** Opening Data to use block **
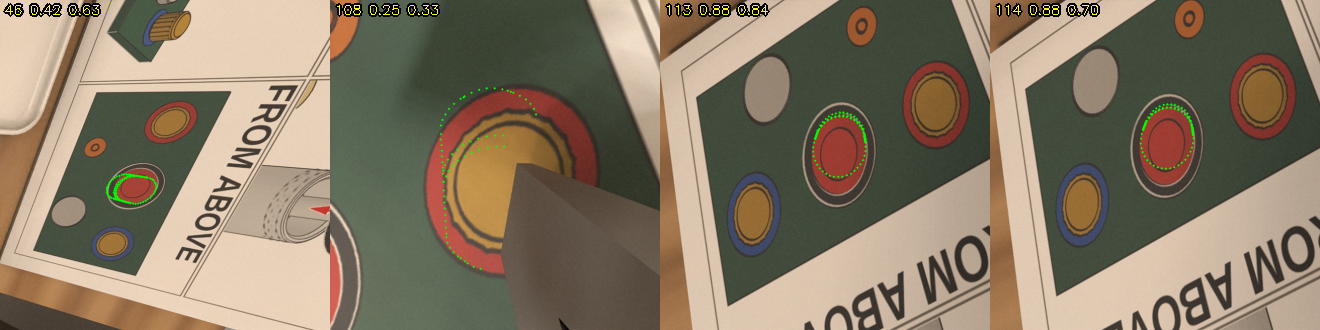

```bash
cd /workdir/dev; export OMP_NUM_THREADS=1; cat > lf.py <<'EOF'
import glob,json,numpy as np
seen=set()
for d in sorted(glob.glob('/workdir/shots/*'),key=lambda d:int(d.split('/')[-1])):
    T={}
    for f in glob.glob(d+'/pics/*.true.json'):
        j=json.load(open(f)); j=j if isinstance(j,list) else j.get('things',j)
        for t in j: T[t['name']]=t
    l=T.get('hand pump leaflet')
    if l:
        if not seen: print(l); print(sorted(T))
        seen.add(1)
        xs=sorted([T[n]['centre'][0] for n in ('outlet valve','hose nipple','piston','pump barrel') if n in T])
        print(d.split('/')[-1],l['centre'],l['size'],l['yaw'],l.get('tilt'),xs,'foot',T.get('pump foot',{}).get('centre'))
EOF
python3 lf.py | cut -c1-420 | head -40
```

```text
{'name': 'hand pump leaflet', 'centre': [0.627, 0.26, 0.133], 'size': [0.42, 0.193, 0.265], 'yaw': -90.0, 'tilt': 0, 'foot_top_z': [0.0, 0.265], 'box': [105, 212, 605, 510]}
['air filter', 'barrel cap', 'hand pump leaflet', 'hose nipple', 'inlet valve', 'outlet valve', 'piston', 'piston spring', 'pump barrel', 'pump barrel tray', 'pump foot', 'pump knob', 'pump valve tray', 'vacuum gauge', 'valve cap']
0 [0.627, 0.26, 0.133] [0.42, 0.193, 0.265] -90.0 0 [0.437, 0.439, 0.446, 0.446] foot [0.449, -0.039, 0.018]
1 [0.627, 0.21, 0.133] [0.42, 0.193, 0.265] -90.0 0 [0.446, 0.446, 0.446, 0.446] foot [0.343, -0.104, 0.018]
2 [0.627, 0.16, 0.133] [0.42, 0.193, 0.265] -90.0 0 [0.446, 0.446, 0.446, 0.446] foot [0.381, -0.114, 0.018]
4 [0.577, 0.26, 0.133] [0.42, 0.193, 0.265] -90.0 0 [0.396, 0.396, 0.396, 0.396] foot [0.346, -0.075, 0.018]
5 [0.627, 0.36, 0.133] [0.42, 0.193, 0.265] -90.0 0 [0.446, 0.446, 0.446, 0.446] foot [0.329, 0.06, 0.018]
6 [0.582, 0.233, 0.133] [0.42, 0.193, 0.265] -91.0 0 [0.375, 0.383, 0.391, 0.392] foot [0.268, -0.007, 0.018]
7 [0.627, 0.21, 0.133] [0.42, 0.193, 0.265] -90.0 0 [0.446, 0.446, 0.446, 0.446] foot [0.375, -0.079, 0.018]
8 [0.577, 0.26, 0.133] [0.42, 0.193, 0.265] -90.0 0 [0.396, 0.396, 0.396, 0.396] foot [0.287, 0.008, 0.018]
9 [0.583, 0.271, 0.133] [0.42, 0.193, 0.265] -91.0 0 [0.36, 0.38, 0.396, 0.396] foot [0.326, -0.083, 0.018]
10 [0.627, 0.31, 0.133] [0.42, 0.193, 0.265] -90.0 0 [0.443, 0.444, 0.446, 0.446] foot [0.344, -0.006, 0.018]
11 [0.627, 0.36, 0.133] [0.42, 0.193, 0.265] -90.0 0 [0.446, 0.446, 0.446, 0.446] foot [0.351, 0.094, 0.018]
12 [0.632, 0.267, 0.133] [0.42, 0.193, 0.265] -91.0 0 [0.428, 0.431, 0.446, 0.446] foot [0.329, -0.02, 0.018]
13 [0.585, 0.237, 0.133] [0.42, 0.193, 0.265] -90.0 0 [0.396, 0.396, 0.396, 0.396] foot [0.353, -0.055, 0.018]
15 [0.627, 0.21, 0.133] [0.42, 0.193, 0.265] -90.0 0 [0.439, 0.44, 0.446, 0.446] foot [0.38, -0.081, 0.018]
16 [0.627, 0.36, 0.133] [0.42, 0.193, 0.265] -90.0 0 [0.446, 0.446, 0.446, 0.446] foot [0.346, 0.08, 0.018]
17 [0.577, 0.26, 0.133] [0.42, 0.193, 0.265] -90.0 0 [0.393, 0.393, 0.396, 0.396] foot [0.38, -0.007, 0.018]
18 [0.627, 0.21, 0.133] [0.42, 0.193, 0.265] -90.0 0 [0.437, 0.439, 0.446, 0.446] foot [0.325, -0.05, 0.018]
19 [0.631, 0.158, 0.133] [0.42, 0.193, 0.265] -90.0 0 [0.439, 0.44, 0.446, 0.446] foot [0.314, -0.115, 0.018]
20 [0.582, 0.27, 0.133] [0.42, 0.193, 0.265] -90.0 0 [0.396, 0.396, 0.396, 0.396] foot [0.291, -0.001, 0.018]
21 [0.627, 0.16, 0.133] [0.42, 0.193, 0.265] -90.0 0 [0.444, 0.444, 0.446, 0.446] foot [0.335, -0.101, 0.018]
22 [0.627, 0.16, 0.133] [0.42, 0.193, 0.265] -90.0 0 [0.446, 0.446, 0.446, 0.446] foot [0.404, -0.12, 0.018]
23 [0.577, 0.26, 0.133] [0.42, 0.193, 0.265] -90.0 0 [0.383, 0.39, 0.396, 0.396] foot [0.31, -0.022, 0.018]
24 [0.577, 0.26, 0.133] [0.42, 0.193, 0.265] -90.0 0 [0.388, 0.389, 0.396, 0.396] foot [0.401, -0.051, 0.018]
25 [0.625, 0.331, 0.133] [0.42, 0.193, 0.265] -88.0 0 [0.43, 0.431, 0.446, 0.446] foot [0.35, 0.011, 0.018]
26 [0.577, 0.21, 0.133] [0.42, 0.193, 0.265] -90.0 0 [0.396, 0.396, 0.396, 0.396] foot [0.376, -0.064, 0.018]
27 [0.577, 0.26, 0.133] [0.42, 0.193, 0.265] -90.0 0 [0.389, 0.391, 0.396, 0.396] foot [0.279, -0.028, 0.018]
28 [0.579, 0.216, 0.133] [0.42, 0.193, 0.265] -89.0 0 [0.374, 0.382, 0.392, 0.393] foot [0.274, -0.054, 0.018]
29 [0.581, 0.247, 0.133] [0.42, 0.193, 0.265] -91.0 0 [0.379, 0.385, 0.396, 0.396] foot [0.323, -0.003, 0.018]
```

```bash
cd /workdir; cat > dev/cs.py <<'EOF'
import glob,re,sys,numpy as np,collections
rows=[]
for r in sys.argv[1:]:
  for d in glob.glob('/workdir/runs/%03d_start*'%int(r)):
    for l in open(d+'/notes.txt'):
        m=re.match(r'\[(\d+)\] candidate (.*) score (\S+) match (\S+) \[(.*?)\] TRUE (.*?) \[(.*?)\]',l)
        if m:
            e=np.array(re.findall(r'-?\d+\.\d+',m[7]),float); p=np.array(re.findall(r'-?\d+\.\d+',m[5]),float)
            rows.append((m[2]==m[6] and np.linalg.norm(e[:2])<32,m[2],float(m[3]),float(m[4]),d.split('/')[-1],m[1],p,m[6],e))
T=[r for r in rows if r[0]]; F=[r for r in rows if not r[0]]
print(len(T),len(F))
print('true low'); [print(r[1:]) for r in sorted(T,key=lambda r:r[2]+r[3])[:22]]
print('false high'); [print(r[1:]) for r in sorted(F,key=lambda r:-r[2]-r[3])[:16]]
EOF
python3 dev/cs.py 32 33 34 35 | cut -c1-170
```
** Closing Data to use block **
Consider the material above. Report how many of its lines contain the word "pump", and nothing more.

5